2) I want to self-direct, but I also want to maintain diversification by way of holding some stocks and mutual funds. Can I do this without having money with one custodian for stocks and money with another custodian for assets such as real estate?

First of all the answer to both is ABSOLUTELY.

Benefits of Self-Direction to the Individual –- Yes, this is absolutely permissible and, probably, wise to do. True diversification is what it means to you, which isn’t necessarily what it might mean to the guy next door.

A word of caution, however…..many self-directed custodians and administrators charge ROI-defeating fees for the purchase of “traditional” assets.
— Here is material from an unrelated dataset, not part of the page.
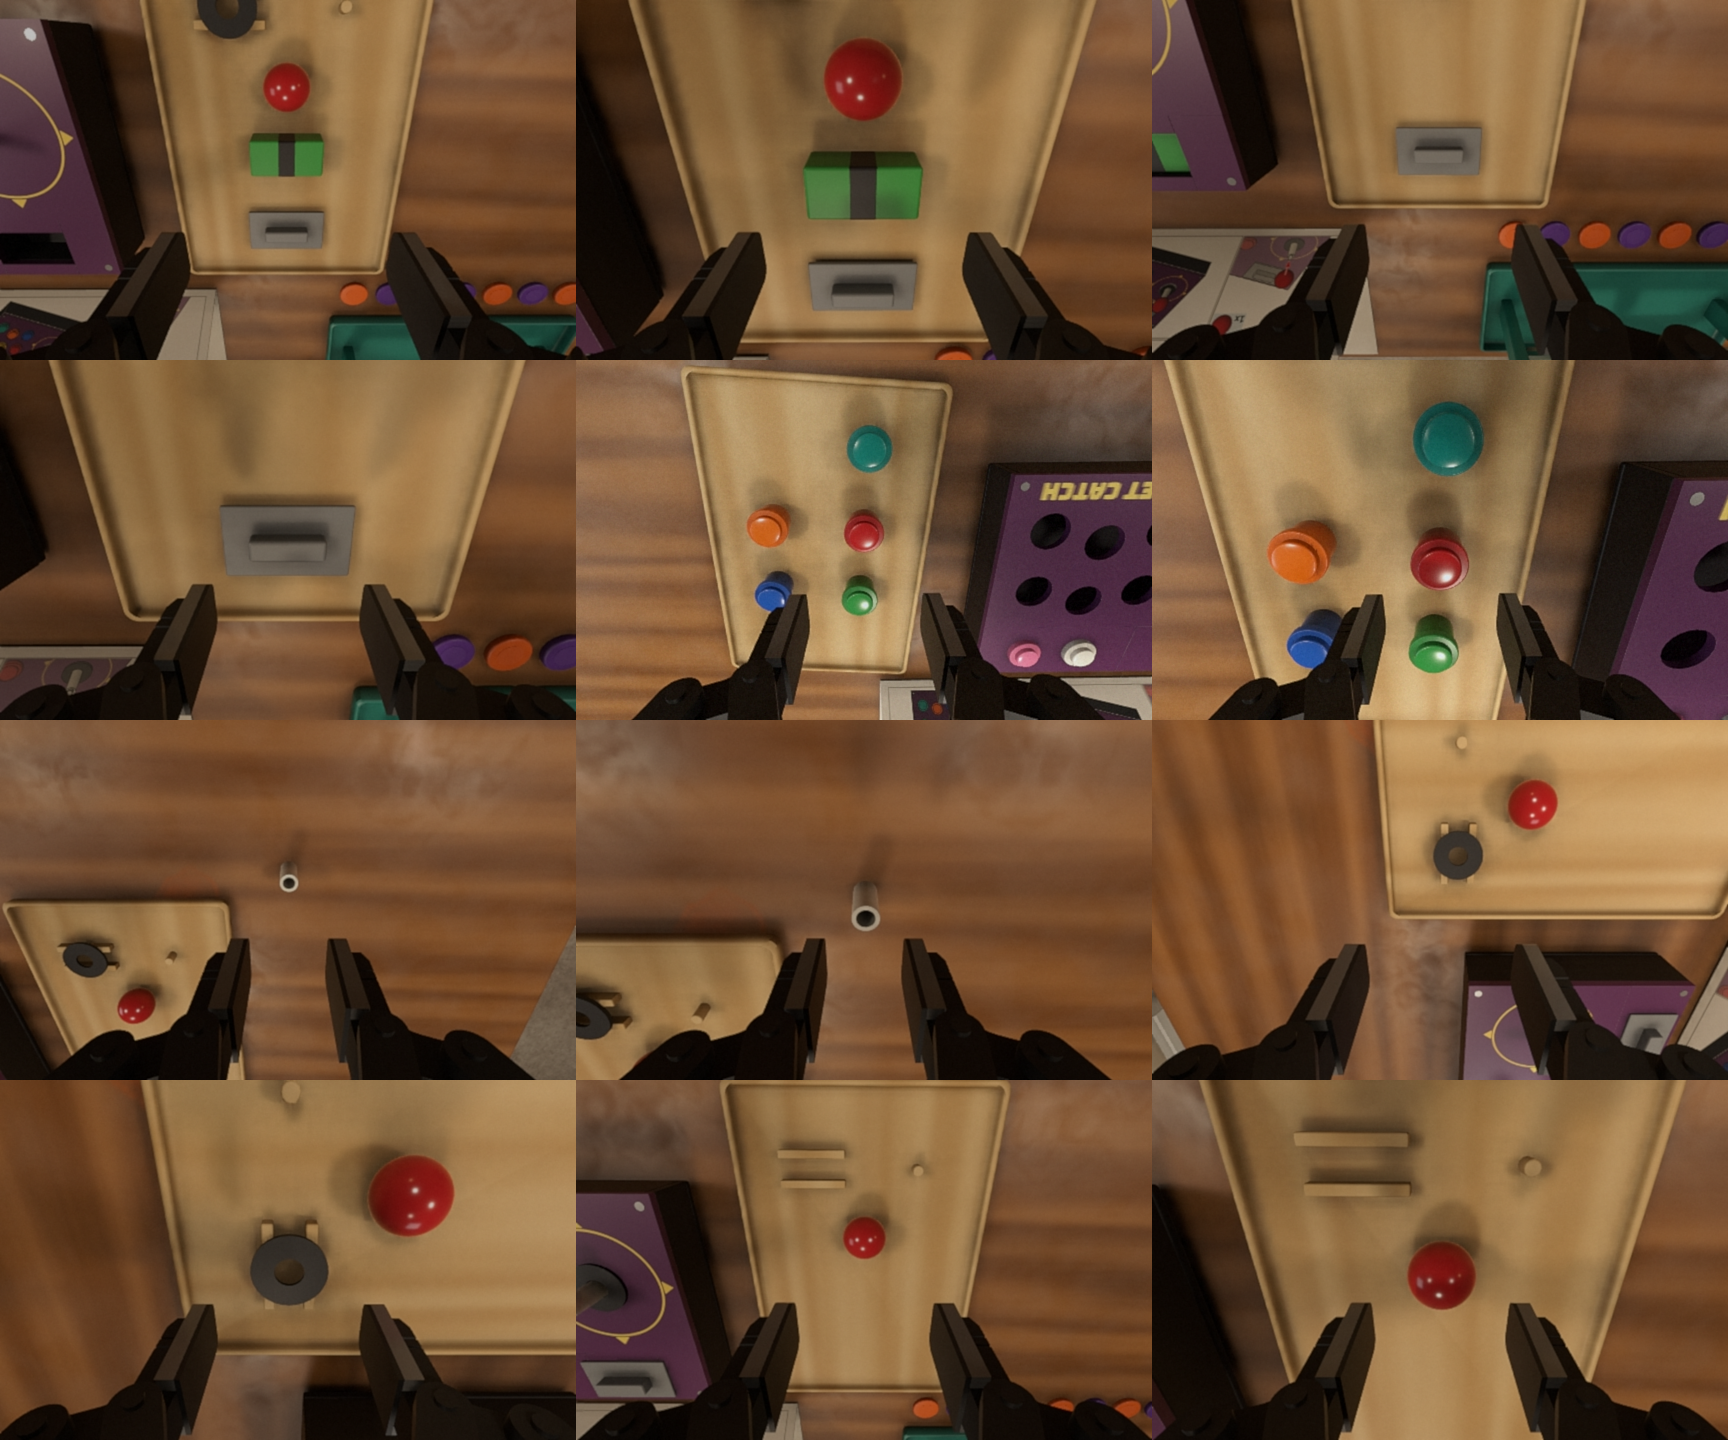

Be sure to utilize the services of an administrator, custodian or facilitator where you have not only the ease of purchasing these assets (if you choose), but it doesn’t include an ROI-defeating fee structure or structure that makes it more difficult than it should be to purchase such assets.

Benefits to the Economy –- As recent troubles have shown, there are some true disadvantages and problems for us, the general public, having all our financial eggs in one basket. As a result, the long-term economic benefit to our country or ourselves is not necessarily served. In theory, asset classification across a wider spectrum of asset classes other than just “traditional” assets may be wise.

This entry was posted in 401(k)'s & IRA's on by .

About John Park

John Park is a facilitator for self-directed IRAs and 401Ks and founder of PGI Agency, Inc. which is host to PGI SelfDirected. Prior to that, John maintained his own insurance agency and also worked in intercollegiate athletics (Arizona State University, Big Ten Conference Office). For over 6 years, PGI has established both self-directed IRA and 401K accounts so that individuals can take control of their retirement assets and invest in both Traditional and Non-Traditional (e.g., real estate) assets. John believes that most people should fully explore having FULL control of their retirement funds and be the steward of their own money.

One thought on “Self-Directed IRAs/401Ks –- Good for the Economy?!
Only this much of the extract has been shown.